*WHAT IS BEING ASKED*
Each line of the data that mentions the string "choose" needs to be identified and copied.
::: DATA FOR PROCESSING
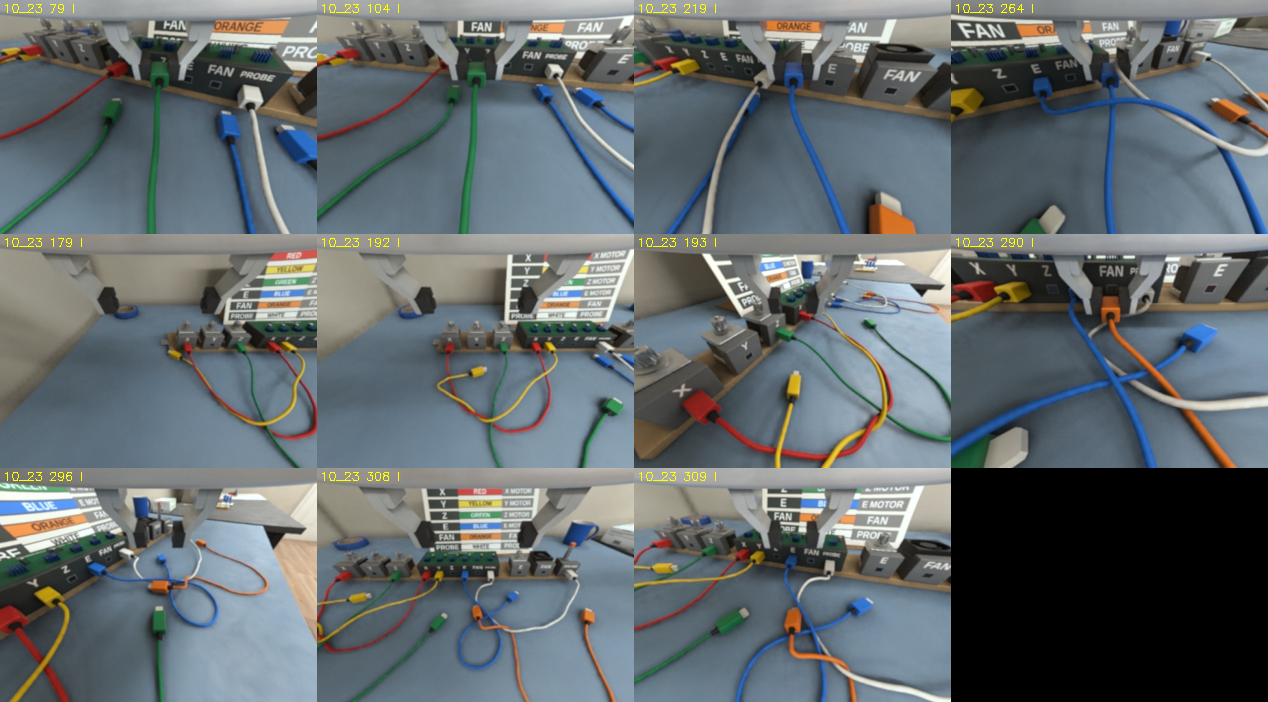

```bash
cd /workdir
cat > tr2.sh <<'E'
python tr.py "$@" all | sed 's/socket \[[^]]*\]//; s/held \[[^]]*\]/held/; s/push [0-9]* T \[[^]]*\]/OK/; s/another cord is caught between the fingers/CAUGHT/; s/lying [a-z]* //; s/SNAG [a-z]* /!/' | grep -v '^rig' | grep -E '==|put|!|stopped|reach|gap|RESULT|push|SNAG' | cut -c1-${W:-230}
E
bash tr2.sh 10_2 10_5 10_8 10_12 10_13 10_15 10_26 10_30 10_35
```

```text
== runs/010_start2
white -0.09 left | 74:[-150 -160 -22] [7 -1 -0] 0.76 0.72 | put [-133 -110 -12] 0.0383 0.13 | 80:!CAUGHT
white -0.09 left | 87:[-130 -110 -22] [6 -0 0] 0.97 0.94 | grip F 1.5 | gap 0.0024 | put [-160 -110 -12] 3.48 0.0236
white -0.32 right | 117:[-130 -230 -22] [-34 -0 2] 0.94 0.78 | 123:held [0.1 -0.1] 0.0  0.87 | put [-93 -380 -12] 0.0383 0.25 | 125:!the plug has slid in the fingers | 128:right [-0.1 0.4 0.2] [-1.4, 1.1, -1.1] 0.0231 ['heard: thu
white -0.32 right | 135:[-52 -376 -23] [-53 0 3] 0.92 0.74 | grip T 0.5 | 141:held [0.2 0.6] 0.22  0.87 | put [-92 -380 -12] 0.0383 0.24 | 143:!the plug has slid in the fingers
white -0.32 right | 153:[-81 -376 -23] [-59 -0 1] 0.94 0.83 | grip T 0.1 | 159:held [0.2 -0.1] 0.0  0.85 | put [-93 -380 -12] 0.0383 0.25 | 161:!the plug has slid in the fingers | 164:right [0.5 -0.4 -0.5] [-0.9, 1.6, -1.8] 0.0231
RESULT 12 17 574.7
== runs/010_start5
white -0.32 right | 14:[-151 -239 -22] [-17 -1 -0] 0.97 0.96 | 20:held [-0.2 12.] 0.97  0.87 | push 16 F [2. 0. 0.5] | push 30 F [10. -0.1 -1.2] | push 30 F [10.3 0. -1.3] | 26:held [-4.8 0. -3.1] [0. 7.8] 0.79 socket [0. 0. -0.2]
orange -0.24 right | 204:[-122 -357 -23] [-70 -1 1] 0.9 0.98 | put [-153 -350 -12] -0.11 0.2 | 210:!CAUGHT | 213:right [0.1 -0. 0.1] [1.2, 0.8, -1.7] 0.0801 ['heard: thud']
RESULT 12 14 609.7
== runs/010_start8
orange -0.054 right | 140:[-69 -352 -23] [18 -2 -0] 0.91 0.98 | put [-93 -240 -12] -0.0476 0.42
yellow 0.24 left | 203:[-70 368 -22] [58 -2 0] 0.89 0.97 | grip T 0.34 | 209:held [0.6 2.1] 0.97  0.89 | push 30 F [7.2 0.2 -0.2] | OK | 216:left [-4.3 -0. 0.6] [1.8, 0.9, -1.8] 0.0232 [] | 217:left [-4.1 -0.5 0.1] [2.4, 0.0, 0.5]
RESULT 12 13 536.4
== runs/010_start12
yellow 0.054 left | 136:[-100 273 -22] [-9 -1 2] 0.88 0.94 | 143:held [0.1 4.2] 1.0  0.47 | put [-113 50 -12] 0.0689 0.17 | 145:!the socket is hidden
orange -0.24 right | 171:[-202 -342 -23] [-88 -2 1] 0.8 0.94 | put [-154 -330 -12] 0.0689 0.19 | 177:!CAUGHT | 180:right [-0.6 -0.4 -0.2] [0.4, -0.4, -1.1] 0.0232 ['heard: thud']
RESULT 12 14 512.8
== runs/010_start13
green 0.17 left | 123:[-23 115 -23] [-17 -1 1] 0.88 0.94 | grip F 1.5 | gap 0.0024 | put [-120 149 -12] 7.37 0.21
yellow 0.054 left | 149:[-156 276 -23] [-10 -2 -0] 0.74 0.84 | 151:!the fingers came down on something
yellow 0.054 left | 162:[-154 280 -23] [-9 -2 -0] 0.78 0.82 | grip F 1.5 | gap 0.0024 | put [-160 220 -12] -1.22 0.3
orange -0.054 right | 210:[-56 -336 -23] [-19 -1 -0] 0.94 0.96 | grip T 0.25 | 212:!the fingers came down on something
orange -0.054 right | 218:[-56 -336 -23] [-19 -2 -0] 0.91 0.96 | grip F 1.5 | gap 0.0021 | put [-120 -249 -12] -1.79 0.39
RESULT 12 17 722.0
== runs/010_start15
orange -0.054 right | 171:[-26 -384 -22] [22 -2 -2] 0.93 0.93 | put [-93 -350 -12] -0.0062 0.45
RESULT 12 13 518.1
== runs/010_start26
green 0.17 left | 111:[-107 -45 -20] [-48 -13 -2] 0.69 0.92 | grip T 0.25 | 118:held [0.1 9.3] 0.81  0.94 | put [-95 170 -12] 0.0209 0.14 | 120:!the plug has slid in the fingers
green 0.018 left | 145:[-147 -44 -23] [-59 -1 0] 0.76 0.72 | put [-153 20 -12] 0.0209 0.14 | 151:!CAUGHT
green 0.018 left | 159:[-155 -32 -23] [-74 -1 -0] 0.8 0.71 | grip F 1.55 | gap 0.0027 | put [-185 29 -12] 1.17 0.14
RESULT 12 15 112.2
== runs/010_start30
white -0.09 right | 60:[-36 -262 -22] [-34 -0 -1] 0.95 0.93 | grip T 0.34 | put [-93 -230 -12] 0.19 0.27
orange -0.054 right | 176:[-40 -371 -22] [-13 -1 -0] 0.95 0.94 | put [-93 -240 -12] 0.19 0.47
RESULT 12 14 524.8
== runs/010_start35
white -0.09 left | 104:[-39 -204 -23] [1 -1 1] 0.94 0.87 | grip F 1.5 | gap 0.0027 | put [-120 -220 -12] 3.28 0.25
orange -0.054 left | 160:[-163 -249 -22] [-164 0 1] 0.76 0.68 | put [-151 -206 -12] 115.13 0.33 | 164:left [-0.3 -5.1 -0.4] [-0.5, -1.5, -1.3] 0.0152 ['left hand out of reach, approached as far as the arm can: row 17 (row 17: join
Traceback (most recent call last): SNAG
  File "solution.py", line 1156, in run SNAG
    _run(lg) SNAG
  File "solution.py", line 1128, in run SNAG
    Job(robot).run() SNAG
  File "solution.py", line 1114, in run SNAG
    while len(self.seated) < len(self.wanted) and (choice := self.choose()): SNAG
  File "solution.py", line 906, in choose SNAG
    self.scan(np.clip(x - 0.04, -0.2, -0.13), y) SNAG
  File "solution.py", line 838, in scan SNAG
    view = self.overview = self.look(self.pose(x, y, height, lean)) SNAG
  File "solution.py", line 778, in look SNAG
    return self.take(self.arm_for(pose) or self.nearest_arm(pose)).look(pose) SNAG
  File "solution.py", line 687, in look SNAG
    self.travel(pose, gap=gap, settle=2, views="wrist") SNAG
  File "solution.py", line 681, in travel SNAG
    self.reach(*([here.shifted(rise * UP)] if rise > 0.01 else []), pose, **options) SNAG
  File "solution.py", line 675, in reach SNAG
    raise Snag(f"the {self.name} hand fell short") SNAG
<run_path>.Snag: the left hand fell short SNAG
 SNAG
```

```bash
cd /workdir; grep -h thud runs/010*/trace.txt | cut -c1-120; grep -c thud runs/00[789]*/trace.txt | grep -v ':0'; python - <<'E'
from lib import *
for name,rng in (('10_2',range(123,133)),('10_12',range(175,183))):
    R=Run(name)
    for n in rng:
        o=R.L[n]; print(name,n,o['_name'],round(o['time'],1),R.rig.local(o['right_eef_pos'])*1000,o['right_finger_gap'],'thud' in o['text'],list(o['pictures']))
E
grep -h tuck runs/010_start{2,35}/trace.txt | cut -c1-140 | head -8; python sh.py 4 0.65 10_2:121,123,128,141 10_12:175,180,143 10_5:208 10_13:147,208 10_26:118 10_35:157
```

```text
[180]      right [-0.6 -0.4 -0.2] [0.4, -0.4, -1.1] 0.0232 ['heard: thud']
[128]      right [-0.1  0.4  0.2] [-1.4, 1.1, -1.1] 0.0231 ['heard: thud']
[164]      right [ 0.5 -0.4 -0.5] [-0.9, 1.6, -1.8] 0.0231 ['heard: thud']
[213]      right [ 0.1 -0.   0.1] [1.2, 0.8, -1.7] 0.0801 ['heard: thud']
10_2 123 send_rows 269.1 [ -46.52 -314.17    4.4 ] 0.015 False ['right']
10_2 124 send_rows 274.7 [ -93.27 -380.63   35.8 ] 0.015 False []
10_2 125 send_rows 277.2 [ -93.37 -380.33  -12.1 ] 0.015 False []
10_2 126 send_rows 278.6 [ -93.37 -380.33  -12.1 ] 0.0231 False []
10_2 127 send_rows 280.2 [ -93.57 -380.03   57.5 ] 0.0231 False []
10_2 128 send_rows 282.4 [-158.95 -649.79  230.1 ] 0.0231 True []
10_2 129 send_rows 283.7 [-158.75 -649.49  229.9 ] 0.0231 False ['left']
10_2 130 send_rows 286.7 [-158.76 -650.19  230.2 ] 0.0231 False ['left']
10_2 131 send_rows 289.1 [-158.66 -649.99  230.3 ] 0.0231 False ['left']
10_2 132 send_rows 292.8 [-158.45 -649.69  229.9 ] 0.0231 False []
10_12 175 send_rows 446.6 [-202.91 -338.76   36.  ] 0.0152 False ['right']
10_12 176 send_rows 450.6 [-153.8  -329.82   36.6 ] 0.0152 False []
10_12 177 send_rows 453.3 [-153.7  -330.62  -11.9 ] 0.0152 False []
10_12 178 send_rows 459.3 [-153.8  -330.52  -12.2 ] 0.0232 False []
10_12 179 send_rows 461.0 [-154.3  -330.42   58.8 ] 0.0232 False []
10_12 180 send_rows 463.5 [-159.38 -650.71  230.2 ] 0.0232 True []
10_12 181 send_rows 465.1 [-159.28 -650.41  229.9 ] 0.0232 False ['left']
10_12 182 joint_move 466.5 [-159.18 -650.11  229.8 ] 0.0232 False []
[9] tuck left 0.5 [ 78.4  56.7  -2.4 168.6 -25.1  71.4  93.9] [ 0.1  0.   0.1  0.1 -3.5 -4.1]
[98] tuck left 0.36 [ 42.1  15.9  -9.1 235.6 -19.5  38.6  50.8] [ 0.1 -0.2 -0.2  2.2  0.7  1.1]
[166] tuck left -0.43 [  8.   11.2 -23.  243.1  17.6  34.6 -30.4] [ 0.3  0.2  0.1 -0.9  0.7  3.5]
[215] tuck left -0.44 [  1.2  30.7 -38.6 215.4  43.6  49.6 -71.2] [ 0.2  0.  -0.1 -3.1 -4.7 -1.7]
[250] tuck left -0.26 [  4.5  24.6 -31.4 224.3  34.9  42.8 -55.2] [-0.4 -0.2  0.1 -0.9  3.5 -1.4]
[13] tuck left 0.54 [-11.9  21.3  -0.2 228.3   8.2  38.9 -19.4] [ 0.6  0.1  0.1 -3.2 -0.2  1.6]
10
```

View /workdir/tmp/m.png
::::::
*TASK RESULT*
    while len(self.seated) < len(self.wanted) and (choice := self.choose()): SNAG
  File "solution.py", line 906, in choose SNAG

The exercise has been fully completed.